Come lo sappiamo? Perché il 75 per cento delle malattie infettive emergenti sono di origine zoonotica e noi abbiamo pesantemente fallito nell’imparare la lezione dal passato.1

Avvertimenti del passato

La nostra lunga tradizione di sfruttamento degli animali per la loro carne, latte, uova e pelli significa che vi è contestualmente una lunga tradizione di gravi malattie e morte su larga scala fra le persone: si ritiene che la tubercolosi sia derivata dalla domesticazione delle capre; la pertosse dalla domesticazione dei maiali; il tifo dalla domesticazione dei polli; la lebbra dal bufalo d’acqua; e il virus del raffreddore dai bovini o dai cavalli.2

La pandemia di influenza del 1918 infettò mezzo miliardo di persone e ne uccise fra i 50 e i 100 milioni in tutto il mondo. Ebbe origine dagli uccelli.3 In anni più recenti, il virus della SARS – che si ritiene emerso in un mercato di animali vivi4 – colpì oltre 8.000 persone in tutto il mondo e costò all’economia globale una cifra stimata in 40 miliardi di dollari.5 Nel 2009, l’influenza suina H1N1 – che si crede derivante dai maiali – infettò circa 60,8 milioni di persone.6 La MERS, un altro coronavirus mortale, si propagò direttamente dall’espansione di un allevamento di cammelli nel Medio Oriente.7 E nel 2013, l’influenza aviaria H7N9 emerse dai polli, infettando oltre 1.500 persone e uccidendone circa il 40 per cento.8

Il COVID-19 è solo l’ultima malattia in ordine temporale che ha fatto il salto di specie, ma a meno che non cambiamo i nostri stili di vita, non vi è dubbio che ulteriori, mortali zoonosi spazzeranno il mondo.
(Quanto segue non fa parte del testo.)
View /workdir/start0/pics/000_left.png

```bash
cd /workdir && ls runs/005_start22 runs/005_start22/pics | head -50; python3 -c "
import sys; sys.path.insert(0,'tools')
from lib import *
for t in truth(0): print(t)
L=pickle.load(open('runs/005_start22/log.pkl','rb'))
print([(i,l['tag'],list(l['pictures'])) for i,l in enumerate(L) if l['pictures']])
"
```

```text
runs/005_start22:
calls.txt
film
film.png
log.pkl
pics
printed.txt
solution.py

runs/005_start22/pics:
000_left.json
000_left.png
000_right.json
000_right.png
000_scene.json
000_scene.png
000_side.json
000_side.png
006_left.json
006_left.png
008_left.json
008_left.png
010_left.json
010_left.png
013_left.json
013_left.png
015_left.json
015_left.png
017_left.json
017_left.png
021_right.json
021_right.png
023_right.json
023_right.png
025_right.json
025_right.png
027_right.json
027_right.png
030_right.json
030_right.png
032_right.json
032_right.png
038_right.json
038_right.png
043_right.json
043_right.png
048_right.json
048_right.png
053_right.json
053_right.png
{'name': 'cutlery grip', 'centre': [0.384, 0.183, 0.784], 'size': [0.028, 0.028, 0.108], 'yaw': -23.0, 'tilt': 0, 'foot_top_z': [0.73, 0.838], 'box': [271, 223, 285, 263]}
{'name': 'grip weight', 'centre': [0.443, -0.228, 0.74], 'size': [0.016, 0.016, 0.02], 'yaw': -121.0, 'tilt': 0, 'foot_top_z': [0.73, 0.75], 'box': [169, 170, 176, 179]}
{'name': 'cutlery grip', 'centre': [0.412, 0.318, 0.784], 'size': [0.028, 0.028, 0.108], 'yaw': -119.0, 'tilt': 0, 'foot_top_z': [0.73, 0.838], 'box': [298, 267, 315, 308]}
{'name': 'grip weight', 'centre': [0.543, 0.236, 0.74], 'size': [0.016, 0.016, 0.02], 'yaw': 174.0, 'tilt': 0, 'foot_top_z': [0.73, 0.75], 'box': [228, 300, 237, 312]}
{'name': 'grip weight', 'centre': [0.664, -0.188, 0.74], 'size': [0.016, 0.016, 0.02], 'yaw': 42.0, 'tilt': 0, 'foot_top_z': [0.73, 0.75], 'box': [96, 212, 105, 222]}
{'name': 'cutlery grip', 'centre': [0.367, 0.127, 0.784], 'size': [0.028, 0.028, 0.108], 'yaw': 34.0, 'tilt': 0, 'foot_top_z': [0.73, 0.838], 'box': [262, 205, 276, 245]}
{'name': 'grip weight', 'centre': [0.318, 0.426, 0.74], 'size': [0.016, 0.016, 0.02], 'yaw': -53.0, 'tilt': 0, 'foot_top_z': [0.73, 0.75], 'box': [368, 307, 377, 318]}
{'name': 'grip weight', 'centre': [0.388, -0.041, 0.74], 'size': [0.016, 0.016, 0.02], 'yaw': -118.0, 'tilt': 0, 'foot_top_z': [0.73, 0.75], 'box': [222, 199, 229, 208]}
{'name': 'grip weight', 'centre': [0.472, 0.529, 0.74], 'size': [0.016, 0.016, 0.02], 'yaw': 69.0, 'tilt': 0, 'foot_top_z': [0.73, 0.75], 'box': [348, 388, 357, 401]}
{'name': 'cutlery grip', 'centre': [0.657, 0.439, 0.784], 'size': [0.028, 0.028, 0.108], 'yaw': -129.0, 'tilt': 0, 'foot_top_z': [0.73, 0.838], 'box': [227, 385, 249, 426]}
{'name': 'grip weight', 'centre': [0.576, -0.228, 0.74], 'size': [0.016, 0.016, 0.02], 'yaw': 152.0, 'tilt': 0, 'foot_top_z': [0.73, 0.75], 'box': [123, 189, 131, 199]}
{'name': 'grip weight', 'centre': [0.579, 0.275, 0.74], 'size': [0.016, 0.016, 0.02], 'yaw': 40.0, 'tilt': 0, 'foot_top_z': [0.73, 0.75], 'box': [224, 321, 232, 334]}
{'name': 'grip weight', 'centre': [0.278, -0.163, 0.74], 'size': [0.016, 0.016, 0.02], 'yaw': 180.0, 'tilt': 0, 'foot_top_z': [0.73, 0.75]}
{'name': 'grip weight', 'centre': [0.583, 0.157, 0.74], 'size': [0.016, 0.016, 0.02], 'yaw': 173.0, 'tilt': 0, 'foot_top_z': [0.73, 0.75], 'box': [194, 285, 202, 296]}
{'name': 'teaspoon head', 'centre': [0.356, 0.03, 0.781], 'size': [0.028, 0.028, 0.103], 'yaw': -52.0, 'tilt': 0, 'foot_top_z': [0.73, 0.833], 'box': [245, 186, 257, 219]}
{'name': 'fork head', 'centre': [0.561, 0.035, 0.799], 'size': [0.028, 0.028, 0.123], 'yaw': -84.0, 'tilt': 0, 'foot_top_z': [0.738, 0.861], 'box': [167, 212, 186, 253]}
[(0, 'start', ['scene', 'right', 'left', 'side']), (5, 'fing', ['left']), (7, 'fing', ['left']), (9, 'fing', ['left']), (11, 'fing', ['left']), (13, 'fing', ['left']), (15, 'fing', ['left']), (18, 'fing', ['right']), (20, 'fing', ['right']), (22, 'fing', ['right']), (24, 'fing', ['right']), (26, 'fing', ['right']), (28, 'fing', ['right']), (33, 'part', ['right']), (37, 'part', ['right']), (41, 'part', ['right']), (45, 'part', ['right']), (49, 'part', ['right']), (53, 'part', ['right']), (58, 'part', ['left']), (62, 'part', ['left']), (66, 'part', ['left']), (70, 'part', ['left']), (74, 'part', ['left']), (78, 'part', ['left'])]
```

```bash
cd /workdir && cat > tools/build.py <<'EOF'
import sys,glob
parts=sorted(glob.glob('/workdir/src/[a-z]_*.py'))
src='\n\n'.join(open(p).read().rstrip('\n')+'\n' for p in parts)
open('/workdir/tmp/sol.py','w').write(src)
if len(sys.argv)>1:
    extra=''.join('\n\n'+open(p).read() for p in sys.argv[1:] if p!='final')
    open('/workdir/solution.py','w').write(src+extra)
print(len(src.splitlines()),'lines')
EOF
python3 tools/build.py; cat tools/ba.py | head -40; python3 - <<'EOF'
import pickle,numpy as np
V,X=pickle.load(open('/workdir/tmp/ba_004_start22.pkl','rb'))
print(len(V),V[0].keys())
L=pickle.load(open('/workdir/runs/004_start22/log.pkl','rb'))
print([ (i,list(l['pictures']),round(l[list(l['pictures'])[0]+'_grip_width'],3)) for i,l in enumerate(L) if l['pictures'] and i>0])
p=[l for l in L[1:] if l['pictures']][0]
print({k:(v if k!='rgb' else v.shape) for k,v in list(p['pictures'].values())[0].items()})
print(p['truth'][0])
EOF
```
Assolutamente nessun dubbio in merito.

Allevamenti, Mercati e Caccia

Quando radiamo al suolo habitat naturali per produrre legno e pascoli, e quando catturiamo o uccidiamo animali selvatici per cibo, pelli o trofei, portiamo gli animali selvatici molto più vicini al mondo umano. E proprio come un tempo le malattie portate dai colonizzatori spazzarono via le popolazioni native, così le malattie incubate negli animali selvatici fanno il salto di specie e uccidono le persone. Non è, ovviamente, colpa degli animali; non hanno chiesto loro che le loro case fossero distrutte e i loro cuccioli catturati e uccisi.

Né i miliardi di animali incarcerati nei wet markets e negli allevamenti intensivi hanno chiesto o meritano l’orrore che infliggiamo loro. E queste povere creature – indebolite dalla selezione genetica, e costrette in condizioni di sporcizia, sovrappopolamento e squallore – faticano anche solo a sopravvivere. Anziché vederle come esseri senzienti con i loro bisogni, desideri e il loro valore, e porre fine così al loro sistematico sfruttamento, ammassiamo gli animali d’allevamento in spazi ancora più angusti e li imbottiamo di antibiotici solo per mantenerli in vita il tempo necessario affinché possiamo ucciderli noi stessi.

Doppia Stangata

Abbiamo gli antibiotici nella nostra valigetta medica da appena 100 anni. Quando sono stati scoperti, questi farmaci straordinari ci hanno salvati dal morire per semplici infezioni e hanno aumentato considerevolmente la possibilità di sopravvivenza agli interventi chirurgici. Sono poche le persone sul pianeta a non aver tratto benefici dagli – o ad essere sopravvissute grazie agli – antibiotici. Sono farmaci preziosi dai grandi vantaggi per la nostra società. Eppure ne abusiamo incautamente.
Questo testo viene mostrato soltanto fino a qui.